A ‘site’ to a developer is a ‘place’ to locals. Utilities ignore people’s emotional attachments to areas earmarked for development at their peril, say Lucy Farrow and Patrick Devine-Wright.

Any major infrastructure project changes the environment in which people live, and their response to this change inevitably involves emotional as well as rational aspects. Academic experts describe the way in which people understand and value the places where they live as “place attachments”. These attachments are based on the lived experience in the area, going beyond the physical properties of a place to incorporate the way in which people use, describe and value space.
Strong attachment bonds form a basis for identity. In short, “where we are” informs “who we are”. When development proposals imply a marked change to the physical environment, that change can disrupt the attachment individuals feel towards a place and present a threat to their identity. This emotional effect often contributes to the climate of opposition towards developers; particularly where “natural” places are seen as threatened by “industrialisation” from infrastructure proposals.
As technical specialists, we often refer to “sites” for infrastructure – locations defined by objective. Take a simple field, for example. As a site, we might describe its physical dimensions, any land contamination or status in planning policy. Where opposition develops, that field can be seen as a backyard, an idealised space that must be defended by local people against unwanted change from outside.
This type of opposition is often presumed to arise from selfishness, parochialism and ignorance, with locals dismissed as Nimbys. In reality, the same field can exist as a place for local people (and others who may have formed a relationship to it), defined by its uniqueness, use over time for recreational activities, qualities such as attractiveness and the emotive attachments formed to it.  
By treating the places in which we develop infrastructure as sites rather than places, consultation and engagement programmes fail to engage with local communities on a meaningful level, valuing expert input over local knowledge. In the worst case scenario this approach leads to a debate happening entirely in the context of a backyard to be defended, rather than a place that can potentially develop in tandem with the proposals. To move from conflicting “site” and “backyard” perspectives, developers need to create a shared narrative in which meanings are explored and developments have the opportunity to become a valued part of the place.
The pre-application consultation regime introduced by the Planning Act 2008 has been a game-changer in consenting for major infrastructure. Where extensive engagement with local people used to be a “nice to have”, it is now a necessity. The challenge for developers is to use pre-application consultation to build relationships with affected communities that go beyond the adversarial, working from the premise that better engagement really can lead to better developments.
We do not need to replace existing practice, rather to supplement it using tools that clearly demonstrate added value. The box sets out a variety of tools that can be used to explore place attachments with communities. These are not the only options, and they need to be integrated within a wider dialogue process engaging all stakeholders.
In any engagement or consultation, you need to think about some of the details. Detailed qualitative information can be valuable, but it is important to think about who you involve, and the effect this will have on the rigour  and generalise-ability of the results. What a place-based understanding tells us more than anything is that there can be multiple, conflicting perceptions of any one location – ignore this multiplicity at your peril.  
Timing is also important. Engagement has to happen while there is scope for change to proposals to offer genuine value to communities and not just developers. By making infrastructure decisions about placing, rather than siting, we can move away from the oppositional “backyard” to a more collaborative process that  benefits us all.
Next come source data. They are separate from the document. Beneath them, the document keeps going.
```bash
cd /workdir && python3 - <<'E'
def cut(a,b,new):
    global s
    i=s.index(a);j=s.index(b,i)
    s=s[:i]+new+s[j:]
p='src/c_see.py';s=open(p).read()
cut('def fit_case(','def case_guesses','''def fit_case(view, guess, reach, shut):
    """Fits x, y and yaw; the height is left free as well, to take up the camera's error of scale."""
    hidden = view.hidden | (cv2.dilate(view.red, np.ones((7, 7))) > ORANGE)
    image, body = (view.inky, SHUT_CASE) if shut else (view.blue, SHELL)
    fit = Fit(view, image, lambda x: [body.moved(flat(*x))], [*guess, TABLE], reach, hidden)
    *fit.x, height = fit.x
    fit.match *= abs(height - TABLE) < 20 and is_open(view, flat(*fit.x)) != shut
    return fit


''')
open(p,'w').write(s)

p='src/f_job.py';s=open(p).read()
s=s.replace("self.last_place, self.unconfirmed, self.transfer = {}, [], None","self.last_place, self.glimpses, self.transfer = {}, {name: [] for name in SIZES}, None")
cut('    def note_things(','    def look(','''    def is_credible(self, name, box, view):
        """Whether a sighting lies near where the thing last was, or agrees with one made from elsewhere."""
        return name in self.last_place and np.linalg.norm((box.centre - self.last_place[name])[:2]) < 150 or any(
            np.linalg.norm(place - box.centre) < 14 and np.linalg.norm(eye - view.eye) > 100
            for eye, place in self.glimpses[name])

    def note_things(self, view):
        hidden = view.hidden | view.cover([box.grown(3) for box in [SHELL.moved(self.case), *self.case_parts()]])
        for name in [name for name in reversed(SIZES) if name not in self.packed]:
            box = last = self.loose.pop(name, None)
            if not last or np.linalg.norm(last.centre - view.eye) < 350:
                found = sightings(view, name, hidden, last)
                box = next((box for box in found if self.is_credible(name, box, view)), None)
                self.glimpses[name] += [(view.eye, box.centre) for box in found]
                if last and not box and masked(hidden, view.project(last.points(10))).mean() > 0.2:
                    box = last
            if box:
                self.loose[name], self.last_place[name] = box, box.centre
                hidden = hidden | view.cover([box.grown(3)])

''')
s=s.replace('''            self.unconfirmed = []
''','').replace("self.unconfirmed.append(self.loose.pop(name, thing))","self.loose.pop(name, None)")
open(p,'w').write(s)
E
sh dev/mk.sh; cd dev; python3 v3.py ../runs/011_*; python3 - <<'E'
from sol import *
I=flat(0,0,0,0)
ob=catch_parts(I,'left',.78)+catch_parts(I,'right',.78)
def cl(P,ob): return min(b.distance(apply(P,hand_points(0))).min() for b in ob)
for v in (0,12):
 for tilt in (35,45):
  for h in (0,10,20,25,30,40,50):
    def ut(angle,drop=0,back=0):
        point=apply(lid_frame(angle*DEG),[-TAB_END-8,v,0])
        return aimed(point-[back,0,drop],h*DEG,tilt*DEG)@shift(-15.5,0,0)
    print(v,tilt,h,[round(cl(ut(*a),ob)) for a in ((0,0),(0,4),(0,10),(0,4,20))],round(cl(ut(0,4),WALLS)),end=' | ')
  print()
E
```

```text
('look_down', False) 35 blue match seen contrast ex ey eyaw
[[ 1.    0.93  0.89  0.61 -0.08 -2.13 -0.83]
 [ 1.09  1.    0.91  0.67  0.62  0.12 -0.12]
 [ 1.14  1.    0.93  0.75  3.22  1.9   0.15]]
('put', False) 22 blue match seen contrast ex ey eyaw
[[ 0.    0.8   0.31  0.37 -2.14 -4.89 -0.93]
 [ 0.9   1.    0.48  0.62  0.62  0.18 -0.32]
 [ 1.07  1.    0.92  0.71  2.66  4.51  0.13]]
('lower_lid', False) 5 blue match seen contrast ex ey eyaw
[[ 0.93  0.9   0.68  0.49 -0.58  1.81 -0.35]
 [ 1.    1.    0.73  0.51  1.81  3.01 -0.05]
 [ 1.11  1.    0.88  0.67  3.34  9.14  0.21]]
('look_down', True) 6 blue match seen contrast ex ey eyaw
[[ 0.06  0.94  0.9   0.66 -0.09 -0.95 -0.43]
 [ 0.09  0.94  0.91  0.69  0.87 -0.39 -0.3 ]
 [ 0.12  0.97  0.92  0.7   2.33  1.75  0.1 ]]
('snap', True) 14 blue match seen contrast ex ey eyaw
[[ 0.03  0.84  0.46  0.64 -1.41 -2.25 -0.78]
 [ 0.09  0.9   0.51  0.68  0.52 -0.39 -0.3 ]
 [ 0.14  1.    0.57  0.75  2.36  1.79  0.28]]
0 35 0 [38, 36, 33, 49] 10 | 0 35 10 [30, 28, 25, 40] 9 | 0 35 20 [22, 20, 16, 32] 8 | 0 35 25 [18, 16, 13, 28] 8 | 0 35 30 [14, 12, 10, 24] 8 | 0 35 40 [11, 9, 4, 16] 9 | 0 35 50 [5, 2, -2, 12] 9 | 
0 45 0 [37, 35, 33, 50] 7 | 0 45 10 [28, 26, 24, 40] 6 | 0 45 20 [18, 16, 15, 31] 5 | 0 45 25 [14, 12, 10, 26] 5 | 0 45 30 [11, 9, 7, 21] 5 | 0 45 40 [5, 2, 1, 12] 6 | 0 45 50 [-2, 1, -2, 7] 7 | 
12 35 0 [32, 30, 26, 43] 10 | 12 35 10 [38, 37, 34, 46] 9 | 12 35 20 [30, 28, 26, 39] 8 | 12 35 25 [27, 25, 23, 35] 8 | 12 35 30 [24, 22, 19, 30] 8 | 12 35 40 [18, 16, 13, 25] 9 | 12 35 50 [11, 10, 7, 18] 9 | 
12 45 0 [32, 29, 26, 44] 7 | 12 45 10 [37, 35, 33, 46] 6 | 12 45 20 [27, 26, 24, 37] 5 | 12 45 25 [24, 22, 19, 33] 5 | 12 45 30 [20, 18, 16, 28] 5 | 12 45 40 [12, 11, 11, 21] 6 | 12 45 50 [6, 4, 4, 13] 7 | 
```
Lucy Farrow, Dialogue by Design, and Professor Patrick Devine-Wright, University of Exeter

Tools

Maps

Collaborative mapping: participants describe the local area, agreeing on common understandings, exploring differences and creating a map of the locality that reflects shared meanings.
Cognitive/emotion mapping: asking participants to create drawings of their locality (or to annotate maps), identify salient features and emotional responses to them.

Photographs and images

Collecting visual data: asking participants to take photographs or video of places which participants then describe for the researcher – either individually or in groups.
Photo-elicitation: using images of places (often created by participants) to prompt individual or group-based exploration through discussions of place descriptions and attachments.

Interviews

Free association: an approach to eliciting narratives (place meanings) that are richly contextual and allow participants to set the terms of the discussion.
Comparisons and descriptions: elicit descriptions/definitions of the place by asking people to compare it to other places or simply describe it to a visitor.
Quantitative scales: Standardised scales (that is, a series of questionnaire survey statements) designed to capture a particular idea – such as intensity of place attachment or varieties of relations to a place.
It is increasingly possible to translate any of these approaches to the digital environment: for example, using social media to collect visual data or open source maps.